Cardiovascular disease (CVD) is the leading cause of premature death (30% of all deaths) and disability in Europe and worldwide (WHO), costing the EU economy almost €196 billion a year. With changing demographics and deteriorating lifestyle this situation will worsen considerably, which is neither economically or socially sustainable. Effective Cardiac Rehabilitation (CR) can significantly improve mortality and morbidity rates, leading to longer independent living and a reduced use of health care resources. However, uptake of traditional community-based long-term (phase III) CR is very low across member states (approx. 11%) and is further diminished by low subsequent adherence rates. Key reasons for this include: severe lack of programmes, travel time, scheduling issues, lack of peer mentoring, and low self-efficacy associated with poor exercise technique and perceived poor ‘body image’ (not wanting to exercise with large groups of ‘strangers’).

Researchers from the University of Glasgow’s Health Economics and Health Technology Assessment (HEHTA) group, led by Professor Andrew Briggs, have joined a consortium of 8 European partners to undertake the European Commission Horizon 2020 project ‘PATHway- Technology enabled behavioural change as a pathway towards better self-management of CVD’. The health economic evaluation will evaluate the health outcome and resource use consequences of the PATHway intervention.

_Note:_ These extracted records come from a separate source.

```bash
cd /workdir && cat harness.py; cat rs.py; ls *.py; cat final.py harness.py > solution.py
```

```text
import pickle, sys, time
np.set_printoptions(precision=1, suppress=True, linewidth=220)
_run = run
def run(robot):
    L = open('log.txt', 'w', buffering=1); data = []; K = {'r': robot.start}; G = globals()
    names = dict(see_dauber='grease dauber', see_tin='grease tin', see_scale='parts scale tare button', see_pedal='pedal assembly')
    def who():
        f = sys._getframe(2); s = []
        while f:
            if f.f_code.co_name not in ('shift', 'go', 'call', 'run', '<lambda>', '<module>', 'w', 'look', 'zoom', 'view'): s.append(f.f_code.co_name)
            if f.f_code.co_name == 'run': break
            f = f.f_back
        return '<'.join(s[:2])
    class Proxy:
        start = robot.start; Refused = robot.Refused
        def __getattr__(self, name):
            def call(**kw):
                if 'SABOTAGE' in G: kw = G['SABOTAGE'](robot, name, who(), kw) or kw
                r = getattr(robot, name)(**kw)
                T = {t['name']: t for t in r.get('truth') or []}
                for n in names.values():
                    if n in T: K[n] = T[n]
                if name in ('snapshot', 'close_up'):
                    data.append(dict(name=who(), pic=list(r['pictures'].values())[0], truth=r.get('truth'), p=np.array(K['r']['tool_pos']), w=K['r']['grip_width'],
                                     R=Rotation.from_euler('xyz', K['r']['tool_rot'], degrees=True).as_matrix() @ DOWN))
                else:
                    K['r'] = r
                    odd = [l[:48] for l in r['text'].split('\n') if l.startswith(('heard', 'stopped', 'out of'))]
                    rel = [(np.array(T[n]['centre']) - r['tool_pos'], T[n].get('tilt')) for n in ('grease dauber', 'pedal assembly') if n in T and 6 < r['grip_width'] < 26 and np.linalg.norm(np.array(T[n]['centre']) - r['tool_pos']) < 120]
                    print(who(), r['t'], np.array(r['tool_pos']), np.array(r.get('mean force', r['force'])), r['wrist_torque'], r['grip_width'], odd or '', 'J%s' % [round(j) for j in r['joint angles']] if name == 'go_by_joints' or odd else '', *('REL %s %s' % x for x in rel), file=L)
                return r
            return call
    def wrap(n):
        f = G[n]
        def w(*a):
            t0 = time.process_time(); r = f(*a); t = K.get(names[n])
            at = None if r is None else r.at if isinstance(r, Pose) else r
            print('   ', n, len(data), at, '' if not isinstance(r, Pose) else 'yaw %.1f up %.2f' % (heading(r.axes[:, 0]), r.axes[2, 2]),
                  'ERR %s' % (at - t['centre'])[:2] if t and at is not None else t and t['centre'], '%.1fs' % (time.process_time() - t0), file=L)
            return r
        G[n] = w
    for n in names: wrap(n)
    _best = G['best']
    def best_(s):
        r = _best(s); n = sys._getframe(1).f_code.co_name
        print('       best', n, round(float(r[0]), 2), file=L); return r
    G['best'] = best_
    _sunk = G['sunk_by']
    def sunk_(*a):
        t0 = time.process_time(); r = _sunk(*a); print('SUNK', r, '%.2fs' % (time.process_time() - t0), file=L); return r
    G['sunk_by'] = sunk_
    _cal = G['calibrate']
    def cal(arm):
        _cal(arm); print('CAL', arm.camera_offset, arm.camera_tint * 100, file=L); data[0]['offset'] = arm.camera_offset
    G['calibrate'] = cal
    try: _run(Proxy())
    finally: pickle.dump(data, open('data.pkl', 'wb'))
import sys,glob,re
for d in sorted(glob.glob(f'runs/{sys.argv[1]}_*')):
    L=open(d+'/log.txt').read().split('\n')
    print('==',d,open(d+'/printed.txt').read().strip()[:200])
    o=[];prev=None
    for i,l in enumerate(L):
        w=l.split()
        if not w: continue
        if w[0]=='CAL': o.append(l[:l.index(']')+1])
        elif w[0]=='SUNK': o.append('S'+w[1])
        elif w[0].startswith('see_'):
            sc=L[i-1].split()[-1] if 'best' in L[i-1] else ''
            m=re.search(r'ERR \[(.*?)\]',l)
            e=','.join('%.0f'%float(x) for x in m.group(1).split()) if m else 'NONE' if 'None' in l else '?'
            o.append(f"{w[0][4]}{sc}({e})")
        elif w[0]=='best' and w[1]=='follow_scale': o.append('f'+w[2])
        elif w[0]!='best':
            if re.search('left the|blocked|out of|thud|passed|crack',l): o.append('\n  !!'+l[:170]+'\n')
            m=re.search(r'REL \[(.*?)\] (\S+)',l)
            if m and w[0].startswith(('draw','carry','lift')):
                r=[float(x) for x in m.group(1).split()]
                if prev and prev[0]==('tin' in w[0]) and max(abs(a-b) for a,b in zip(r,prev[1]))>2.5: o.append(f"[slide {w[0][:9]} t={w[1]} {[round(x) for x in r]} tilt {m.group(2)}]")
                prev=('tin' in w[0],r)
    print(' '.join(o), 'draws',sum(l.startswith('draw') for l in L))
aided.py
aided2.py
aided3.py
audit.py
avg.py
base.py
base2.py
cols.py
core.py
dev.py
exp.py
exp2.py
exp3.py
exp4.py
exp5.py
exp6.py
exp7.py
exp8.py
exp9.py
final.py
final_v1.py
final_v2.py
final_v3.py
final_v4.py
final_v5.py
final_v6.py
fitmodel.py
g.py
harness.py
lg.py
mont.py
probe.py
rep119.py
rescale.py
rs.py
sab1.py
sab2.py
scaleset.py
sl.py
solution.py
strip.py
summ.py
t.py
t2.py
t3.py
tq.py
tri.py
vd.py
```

PATHway proposes a radically novel approach to Cardiac Rehabilitation (CR) that will ensure a paradigm shift towards empowering patients to more effectively self-manage their Cardiovascular Disease (CVD), set within a collaborative care context with health professionals. PATHway will provide individualized rehabilitation programs that use regular, socially inclusive exercise sessions as the basis upon which to provide a personalized comprehensive lifestyle intervention program (exercise/physical activity (PA), smoking, diet, stress management, alcohol use and medication compliance) to enable patients to both better understand and deal with their own condition and to lead a healthier lifestyle in general. This will be made possible by the provision of an internet-enabled, sensor-based, home exercise platform that allows remote participation in CR exercise programs at any time, from home. At the end of the first year of the project, the European Commission reported that the consortium is clearly advancing state-of-the-art.

The HEHTA group will be hosting a Research Station at the European Researchers’ Night at the Glasgow Science Centre on 30th September 2016, as part of Explorathon’16.